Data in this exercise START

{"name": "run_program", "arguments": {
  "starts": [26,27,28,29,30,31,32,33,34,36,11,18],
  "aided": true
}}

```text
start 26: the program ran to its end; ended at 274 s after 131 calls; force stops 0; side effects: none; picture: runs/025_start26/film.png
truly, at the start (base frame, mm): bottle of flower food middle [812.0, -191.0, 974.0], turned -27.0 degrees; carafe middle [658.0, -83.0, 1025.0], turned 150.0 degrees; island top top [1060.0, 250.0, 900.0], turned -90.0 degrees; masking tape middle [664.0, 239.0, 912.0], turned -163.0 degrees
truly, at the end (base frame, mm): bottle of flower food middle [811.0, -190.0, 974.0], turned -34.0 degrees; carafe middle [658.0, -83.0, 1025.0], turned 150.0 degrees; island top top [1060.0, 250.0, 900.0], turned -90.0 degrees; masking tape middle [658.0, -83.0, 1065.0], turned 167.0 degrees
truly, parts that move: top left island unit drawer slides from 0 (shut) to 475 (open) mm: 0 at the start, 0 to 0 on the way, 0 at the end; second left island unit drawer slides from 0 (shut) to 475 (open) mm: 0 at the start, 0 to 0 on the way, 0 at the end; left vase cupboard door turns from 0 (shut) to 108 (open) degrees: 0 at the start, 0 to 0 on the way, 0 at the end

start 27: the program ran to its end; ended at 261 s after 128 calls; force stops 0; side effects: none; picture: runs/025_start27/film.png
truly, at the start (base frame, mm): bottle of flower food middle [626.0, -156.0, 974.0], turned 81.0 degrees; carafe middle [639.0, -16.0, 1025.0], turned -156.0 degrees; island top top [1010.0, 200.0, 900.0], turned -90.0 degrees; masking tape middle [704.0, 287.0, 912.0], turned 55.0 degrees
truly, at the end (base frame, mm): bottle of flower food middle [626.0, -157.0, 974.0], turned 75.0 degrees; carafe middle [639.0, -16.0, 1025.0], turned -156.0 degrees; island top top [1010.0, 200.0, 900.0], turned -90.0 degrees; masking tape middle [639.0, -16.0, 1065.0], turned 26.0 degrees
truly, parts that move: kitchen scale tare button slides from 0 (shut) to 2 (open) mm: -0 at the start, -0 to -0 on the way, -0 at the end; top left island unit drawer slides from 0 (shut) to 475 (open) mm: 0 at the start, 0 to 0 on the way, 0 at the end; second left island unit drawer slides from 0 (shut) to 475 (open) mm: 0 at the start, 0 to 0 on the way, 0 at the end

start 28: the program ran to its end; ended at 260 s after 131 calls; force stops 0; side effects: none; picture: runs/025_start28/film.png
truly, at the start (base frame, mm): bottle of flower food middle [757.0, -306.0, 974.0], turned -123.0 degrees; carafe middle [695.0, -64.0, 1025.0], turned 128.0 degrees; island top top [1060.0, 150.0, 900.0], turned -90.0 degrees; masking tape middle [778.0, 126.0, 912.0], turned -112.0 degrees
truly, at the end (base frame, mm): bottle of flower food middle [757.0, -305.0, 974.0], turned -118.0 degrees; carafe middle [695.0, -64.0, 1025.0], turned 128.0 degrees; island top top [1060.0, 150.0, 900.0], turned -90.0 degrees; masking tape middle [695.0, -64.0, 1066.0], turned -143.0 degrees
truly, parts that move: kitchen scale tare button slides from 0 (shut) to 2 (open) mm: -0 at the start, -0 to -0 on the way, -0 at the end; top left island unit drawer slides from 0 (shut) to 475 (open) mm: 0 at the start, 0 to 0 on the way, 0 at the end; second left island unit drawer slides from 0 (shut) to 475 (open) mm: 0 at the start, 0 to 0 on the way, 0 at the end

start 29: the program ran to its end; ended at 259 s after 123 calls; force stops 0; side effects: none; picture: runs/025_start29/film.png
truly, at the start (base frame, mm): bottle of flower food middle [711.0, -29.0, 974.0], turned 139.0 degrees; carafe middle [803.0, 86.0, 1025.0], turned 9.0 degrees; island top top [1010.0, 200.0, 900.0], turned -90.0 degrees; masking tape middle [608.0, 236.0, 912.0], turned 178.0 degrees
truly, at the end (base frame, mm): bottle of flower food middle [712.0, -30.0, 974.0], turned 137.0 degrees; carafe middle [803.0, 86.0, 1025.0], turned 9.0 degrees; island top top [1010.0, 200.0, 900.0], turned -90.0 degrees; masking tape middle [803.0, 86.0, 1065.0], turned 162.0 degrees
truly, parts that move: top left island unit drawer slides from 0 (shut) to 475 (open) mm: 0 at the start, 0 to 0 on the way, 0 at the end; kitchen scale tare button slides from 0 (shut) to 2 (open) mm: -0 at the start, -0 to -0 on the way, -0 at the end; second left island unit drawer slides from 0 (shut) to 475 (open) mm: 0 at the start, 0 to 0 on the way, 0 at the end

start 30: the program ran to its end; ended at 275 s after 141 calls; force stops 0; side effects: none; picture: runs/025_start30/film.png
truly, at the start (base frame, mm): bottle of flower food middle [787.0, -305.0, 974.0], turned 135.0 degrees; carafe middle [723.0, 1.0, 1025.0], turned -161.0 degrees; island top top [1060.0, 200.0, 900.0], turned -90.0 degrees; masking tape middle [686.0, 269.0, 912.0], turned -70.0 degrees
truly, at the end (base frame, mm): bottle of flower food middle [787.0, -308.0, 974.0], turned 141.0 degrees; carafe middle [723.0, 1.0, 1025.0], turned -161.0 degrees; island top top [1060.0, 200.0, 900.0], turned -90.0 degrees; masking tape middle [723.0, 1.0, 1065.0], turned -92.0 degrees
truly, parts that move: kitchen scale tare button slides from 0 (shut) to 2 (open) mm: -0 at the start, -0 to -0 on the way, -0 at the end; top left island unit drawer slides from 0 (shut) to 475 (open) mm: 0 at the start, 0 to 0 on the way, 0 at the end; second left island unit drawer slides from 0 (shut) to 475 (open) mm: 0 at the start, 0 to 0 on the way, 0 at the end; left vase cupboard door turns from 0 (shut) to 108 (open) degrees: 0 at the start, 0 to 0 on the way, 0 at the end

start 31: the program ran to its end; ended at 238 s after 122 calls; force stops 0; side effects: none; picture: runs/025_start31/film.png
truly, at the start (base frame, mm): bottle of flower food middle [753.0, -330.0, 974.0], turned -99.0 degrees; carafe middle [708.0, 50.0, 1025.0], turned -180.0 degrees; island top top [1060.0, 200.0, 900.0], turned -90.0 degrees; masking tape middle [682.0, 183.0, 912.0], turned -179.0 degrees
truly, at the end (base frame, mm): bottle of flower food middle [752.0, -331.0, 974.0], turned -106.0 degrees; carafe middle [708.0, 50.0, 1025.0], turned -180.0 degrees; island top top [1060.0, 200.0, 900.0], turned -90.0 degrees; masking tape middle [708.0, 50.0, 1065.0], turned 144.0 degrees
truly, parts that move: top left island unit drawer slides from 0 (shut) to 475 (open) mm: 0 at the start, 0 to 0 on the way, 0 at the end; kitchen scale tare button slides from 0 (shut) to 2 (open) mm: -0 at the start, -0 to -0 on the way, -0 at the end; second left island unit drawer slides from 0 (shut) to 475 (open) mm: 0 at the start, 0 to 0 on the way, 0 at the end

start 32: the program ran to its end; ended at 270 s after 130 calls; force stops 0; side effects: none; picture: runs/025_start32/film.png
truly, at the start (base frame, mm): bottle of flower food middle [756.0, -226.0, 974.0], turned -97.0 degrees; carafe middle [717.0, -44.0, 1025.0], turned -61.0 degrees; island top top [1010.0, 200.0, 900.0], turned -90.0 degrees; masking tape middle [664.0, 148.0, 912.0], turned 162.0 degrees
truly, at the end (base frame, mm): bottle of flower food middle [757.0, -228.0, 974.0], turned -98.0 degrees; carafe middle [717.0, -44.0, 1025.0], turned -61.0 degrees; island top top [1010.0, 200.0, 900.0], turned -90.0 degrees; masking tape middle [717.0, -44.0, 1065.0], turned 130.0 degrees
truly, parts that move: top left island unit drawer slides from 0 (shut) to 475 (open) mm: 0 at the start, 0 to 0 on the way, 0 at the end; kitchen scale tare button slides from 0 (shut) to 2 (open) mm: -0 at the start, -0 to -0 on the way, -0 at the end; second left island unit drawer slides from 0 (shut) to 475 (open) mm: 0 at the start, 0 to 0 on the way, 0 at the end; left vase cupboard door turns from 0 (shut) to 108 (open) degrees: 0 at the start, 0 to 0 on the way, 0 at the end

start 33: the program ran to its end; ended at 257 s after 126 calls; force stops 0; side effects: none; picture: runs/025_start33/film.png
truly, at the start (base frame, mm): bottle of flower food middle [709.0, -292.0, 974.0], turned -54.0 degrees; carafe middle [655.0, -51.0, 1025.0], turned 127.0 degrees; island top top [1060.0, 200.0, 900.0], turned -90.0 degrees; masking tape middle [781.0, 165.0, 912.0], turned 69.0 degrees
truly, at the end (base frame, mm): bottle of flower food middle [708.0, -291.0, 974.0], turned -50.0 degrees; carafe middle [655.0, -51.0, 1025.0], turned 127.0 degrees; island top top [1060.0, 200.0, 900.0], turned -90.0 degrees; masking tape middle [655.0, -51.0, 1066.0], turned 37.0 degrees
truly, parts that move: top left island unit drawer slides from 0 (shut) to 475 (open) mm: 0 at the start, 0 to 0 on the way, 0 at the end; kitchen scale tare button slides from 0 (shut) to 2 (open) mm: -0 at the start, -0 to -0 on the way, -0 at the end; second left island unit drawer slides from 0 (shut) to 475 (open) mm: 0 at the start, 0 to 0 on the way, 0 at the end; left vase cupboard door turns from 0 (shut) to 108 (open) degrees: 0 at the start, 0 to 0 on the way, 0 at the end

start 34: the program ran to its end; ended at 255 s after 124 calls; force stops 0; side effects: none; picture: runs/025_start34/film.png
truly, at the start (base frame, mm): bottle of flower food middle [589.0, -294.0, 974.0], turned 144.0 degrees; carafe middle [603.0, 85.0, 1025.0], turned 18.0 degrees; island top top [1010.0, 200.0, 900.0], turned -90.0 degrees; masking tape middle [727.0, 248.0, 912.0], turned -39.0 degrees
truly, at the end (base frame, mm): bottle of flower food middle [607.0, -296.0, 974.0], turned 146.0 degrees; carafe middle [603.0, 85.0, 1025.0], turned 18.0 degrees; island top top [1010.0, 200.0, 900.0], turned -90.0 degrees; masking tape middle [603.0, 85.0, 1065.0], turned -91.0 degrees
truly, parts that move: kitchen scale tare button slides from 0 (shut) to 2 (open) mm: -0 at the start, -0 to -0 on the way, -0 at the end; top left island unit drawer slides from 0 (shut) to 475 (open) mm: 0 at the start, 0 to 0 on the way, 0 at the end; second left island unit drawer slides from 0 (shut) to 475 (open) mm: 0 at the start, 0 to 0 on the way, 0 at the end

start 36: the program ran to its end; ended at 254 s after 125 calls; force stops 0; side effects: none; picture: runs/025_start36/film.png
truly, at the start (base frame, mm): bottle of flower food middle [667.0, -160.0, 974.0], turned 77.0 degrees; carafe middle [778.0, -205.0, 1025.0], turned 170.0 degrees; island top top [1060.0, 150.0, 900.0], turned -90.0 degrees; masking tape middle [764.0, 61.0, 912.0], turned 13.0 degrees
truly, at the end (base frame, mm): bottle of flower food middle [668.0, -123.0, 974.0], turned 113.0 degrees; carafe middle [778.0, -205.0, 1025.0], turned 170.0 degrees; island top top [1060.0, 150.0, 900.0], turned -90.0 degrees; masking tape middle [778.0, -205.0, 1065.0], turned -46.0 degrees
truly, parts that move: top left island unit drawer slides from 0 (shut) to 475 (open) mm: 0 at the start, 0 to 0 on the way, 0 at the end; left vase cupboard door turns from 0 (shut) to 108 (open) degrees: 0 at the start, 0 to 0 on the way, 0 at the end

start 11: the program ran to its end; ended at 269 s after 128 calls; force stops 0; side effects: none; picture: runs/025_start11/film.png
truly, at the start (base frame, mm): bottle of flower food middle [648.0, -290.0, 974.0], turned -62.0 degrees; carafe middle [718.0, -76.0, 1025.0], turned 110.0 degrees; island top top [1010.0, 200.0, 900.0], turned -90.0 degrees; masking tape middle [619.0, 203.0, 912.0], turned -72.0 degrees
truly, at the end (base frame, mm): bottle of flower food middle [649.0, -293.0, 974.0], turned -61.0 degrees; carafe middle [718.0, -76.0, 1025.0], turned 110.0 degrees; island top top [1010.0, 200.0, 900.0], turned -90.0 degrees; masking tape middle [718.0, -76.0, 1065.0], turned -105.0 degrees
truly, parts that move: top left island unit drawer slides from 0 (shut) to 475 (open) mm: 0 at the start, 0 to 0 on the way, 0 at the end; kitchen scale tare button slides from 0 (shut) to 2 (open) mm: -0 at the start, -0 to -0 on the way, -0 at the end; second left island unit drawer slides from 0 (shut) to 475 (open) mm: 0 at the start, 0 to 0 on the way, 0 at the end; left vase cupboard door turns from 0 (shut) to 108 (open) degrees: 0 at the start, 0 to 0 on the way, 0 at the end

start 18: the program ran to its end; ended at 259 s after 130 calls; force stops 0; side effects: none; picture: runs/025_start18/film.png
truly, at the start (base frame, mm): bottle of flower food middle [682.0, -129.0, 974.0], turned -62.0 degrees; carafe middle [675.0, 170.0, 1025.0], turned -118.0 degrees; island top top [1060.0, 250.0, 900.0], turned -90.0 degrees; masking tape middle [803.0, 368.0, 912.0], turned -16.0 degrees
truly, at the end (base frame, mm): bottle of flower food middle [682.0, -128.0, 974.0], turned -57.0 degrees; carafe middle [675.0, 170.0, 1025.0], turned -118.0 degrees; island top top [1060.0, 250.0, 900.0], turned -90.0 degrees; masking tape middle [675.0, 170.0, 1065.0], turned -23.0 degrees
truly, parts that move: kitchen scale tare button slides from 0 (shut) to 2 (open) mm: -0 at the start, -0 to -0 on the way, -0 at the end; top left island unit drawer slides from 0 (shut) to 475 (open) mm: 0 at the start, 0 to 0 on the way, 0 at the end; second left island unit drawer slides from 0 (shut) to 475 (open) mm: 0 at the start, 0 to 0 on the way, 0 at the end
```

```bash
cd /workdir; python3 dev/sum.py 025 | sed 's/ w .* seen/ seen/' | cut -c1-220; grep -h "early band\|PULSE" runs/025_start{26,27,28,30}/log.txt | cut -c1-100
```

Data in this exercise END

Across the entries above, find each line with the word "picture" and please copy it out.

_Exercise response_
start 26: the program ran to its end; ended at 274 s after 131 calls; force stops 0; side effects: none; picture: runs/025_start26/film.png
start 27: the program ran to its end; ended at 261 s after 128 calls; force stops 0; side effects: none; picture: runs/025_start27/film.png
start 28: the program ran to its end; ended at 260 s after 131 calls; force stops 0; side effects: none; picture: runs/025_start28/film.png
start 29: the program ran to its end; ended at 259 s after 123 calls; force stops 0; side effects: none; picture: runs/025_start29/film.png
start 30: the program ran to its end; ended at 275 s after 141 calls; force stops 0; side effects: none; picture: runs/025_start30/film.png
start 31: the program ran to its end; ended at 238 s after 122 calls; force stops 0; side effects: none; picture: runs/025_start31/film.png
start 32: the program ran to its end; ended at 270 s after 130 calls; force stops 0; side effects: none; picture: runs/025_start32/film.png
start 33: the program ran to its end; ended at 257 s after 126 calls; force stops 0; side effects: none; picture: runs/025_start33/film.png
start 34: the program ran to its end; ended at 255 s after 124 calls; force stops 0; side effects: none; picture: runs/025_start34/film.png
start 36: the program ran to its end; ended at 254 s after 125 calls; force stops 0; side effects: none; picture: runs/025_start36/film.png
start 11: the program ran to its end; ended at 269 s after 128 calls; force stops 0; side effects: none; picture: runs/025_start11/film.png
start 18: the program ran to its end; ended at 259 s after 130 calls; force stops 0; side effects: none; picture: runs/025_start18/film.png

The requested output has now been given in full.